Author Topic: Remote Desktop Connections: The future?  (Read 1295 times)

Oh, yeah, I heard about something like that, where graphics could be rendered remotely and sent to you basically as a streaming video. I wonder about latency, though.
OnLive, it renders games on low settings at 720p.  Not great.  Sandy Bridge is way better of a solution

Soon enough, computers will have a system where all you buy is the monitor with an ethernet jack. The computer itself is somewhere else in the world with incredible hardware, but you get to control it locally. Can you imagine the possibilities with this?
You've basically described a thin client.

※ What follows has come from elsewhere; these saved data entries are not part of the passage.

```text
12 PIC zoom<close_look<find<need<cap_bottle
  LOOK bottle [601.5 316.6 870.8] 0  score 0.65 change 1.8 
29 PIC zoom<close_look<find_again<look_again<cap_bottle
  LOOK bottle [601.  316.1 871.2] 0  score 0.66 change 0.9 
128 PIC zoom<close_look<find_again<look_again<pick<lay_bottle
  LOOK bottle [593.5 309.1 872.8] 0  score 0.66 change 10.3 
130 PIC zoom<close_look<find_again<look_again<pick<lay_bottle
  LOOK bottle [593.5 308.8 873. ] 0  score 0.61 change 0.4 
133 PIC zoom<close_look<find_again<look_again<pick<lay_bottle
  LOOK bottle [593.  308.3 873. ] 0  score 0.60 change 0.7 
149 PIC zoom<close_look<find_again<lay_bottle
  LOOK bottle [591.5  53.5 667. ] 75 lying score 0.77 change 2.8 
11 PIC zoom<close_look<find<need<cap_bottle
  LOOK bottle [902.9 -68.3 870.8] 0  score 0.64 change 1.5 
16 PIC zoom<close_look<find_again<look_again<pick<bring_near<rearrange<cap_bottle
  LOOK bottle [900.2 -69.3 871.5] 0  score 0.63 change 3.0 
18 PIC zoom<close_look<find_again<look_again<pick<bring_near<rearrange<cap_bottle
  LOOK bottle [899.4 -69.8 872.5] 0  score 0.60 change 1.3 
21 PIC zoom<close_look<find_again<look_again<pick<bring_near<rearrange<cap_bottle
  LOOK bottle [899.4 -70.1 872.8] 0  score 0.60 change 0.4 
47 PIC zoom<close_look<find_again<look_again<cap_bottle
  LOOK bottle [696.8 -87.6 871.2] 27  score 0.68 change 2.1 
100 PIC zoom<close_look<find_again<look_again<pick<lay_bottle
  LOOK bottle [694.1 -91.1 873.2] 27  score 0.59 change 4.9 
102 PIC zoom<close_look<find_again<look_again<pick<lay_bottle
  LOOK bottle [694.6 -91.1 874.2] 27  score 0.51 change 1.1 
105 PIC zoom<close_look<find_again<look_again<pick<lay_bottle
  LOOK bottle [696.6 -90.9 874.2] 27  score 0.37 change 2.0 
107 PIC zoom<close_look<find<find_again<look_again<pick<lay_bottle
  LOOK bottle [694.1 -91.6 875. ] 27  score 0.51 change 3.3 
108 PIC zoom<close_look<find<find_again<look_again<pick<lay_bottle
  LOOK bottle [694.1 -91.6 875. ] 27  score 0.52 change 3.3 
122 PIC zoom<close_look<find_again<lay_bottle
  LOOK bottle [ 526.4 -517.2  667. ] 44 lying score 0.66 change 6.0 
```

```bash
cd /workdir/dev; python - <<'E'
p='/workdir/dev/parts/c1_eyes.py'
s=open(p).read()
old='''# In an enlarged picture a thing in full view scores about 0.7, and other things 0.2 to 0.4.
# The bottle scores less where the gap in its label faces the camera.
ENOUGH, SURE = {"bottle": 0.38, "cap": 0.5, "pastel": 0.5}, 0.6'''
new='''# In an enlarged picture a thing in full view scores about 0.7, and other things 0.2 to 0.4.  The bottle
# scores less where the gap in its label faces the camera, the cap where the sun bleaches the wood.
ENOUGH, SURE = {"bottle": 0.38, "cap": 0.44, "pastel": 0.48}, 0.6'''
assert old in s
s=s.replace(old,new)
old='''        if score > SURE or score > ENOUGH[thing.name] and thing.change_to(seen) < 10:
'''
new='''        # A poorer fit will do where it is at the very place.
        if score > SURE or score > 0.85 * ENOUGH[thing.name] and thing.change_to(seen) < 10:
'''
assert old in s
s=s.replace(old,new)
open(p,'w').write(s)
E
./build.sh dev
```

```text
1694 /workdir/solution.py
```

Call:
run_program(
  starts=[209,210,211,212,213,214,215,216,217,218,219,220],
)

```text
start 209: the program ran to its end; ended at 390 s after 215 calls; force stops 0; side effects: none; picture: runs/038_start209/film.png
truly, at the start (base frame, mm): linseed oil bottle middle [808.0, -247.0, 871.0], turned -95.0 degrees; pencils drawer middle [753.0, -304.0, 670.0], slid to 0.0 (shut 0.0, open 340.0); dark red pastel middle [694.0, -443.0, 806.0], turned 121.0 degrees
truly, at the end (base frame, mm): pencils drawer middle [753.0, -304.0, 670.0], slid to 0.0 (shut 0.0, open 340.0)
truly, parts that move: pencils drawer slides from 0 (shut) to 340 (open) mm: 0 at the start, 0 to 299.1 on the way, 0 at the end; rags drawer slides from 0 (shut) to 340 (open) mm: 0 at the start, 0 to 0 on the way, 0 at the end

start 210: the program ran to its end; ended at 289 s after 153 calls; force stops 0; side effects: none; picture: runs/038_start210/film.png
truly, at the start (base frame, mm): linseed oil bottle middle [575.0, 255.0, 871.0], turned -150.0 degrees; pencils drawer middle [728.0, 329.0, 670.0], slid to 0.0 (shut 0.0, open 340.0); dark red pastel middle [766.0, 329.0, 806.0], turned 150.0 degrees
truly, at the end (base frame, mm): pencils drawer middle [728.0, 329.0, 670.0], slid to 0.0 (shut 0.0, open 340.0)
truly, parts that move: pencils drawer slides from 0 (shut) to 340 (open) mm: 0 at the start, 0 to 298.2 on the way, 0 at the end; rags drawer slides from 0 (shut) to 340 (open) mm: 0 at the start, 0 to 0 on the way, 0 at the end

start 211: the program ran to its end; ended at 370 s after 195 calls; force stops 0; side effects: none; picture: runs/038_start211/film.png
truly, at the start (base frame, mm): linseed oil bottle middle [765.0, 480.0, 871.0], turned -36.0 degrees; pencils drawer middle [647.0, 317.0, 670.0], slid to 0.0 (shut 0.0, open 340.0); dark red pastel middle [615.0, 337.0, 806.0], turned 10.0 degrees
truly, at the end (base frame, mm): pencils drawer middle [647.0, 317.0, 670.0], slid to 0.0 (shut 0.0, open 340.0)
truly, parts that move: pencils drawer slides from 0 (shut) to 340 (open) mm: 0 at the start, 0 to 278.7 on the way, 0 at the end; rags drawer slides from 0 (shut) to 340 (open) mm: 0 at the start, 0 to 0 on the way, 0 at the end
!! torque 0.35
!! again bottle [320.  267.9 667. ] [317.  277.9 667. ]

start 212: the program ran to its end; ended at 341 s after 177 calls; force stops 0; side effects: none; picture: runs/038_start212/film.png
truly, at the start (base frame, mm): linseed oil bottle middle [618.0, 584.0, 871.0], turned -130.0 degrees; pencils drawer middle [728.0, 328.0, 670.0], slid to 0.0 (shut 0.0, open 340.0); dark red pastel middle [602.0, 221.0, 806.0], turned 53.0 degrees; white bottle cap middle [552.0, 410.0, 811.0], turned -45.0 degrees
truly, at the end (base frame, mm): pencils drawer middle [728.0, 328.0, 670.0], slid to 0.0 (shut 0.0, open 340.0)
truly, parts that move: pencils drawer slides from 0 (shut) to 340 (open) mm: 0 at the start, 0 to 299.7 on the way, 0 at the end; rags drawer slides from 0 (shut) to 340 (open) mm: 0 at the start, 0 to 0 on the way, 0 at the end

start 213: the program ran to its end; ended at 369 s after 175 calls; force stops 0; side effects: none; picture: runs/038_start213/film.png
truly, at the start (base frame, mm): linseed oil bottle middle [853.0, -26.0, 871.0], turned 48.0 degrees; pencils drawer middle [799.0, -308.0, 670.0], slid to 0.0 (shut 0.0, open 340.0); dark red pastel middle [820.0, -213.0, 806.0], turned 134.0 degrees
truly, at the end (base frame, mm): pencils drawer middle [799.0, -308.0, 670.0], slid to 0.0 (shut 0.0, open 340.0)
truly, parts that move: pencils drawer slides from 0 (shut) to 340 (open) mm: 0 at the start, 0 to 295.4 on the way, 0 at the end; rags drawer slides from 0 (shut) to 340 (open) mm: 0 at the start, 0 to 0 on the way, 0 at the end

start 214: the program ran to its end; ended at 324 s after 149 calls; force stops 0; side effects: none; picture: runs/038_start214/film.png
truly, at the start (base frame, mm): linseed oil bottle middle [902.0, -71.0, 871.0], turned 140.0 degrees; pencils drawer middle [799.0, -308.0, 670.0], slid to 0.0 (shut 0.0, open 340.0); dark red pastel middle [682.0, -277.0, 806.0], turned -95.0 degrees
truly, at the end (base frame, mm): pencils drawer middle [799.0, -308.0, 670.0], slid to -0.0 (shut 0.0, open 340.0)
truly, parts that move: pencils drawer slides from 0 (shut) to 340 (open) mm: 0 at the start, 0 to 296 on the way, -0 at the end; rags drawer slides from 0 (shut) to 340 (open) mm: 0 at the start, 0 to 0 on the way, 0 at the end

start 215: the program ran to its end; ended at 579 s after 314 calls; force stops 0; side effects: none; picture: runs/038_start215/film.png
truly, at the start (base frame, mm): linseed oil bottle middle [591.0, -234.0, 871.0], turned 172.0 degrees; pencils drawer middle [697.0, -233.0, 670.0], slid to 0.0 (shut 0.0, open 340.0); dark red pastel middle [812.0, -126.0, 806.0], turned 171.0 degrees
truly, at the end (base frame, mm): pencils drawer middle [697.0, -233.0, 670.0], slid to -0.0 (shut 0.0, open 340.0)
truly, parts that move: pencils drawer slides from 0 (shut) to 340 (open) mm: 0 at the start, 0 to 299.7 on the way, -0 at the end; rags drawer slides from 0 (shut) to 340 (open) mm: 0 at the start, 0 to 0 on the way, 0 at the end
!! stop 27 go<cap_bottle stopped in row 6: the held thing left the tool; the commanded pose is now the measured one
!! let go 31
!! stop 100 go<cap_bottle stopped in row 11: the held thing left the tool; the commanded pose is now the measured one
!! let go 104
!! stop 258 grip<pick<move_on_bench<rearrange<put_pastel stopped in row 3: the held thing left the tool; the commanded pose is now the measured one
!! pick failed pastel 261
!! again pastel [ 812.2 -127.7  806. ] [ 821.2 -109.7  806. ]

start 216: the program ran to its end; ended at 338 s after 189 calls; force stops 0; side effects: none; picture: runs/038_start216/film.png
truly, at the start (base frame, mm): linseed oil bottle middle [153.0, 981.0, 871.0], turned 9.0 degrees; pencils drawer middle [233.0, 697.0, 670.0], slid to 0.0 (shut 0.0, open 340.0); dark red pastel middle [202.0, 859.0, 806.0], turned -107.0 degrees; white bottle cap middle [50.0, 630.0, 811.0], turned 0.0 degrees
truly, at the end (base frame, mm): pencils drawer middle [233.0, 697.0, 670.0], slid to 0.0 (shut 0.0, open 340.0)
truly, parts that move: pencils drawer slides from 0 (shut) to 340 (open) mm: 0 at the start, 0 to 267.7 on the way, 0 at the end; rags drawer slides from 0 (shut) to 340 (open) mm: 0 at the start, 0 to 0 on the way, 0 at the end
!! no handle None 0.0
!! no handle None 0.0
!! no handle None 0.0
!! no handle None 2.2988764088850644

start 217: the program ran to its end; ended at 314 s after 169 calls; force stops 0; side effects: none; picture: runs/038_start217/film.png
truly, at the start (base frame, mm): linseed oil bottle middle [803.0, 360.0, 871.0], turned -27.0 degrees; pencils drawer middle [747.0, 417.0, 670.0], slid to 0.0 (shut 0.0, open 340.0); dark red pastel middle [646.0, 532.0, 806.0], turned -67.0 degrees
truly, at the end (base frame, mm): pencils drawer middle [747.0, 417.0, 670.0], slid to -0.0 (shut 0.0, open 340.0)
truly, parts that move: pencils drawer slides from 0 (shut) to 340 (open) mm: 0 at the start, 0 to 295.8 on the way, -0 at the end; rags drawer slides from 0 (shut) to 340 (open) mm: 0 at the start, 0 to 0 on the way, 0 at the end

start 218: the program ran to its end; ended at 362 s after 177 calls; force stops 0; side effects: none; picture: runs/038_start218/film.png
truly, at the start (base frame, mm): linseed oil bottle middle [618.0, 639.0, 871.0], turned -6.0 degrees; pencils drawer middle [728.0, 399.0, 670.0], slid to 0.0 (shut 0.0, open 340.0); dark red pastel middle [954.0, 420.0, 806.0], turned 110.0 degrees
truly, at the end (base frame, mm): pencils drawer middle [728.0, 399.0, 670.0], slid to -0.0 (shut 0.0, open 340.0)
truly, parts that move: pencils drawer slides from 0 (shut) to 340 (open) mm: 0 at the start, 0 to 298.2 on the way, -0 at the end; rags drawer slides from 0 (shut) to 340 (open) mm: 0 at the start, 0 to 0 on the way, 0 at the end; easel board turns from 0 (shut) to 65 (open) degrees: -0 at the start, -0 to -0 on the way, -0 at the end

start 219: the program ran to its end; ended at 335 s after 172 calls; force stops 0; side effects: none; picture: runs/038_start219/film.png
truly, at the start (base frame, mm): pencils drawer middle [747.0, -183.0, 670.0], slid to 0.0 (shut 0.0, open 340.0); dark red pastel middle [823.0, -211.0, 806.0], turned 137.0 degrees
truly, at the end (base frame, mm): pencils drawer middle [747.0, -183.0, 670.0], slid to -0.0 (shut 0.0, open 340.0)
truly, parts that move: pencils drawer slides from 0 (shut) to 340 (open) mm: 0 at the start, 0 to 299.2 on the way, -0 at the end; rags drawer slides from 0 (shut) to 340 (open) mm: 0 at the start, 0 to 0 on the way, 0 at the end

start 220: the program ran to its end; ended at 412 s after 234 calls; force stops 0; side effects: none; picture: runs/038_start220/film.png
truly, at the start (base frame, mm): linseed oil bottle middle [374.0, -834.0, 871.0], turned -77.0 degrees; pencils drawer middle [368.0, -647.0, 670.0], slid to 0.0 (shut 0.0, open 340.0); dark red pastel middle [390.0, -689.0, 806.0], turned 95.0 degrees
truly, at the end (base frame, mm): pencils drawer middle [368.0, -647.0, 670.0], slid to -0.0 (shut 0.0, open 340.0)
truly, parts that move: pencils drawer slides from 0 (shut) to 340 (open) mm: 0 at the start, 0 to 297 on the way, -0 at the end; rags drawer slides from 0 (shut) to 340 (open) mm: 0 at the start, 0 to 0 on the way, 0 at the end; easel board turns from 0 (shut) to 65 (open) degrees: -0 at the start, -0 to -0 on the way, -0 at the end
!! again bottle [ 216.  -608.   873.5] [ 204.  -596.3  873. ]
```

Not really the future, because physical computers will never become truly obsolete. Especially considering a remote connection would NEVER be done for the government, makes hacking way easier.
I'm not sure I understand your post. These sorts of connections are done all the time by the government and private companies and have been done for decades. Traffic encryption is easily taken care of using some sort of VPN client and a Verisign, RSA, or similar security token on a keychain in addition to a standard password login. It's true that most places have a policy against using public computers (like a library) to access content, but there is nothing stopping me from sticking a bunch of rack mountable computers in a server rack and just issuing a monitor, keyboard, and a booksized computer that basically holds a network interface and a graphics card to my employees. There can be maintenance, power consumption, and efficiency advantages to this setup, and it's no less secure than a normal office setup.

I'm not sure I understand your post. These sorts of connections are done all the time by the government and private companies and have been done for decades. Traffic encryption is easily taken care of using some sort of VPN client and a Verisign, RSA, or similar security token on a keychain in addition to a standard password login. It's true that most places have a policy against using public computers (like a library) to access content, but there is nothing stopping me from sticking a bunch of rack mountable computers in a server rack and just issuing a monitor, keyboard, and a booksized computer that basically holds a network interface and a graphics card to my employees. There can be maintenance, power consumption, and efficiency advantages to this setup, and it's no less secure than a normal office setup.



I guess yeah, you could use a Verisign security token and the password log in. I was thinking of it in this sense;

Basically the user doesn't get to choose where their central hub is located, and I kinda figured it would have been the same for the government until I thought that out and realized how irrationally stupid that sounded. Essentially yeah it is perfectly secure, but wouldn't it open a lot of doors for hackers to physically bridge a connection? Say they have physical access to the hub of computers the government uses, they could just throw their rig in there, plug into their connection(if they use the ethernet method mack was talking about) and then basically fish their data through the public connection?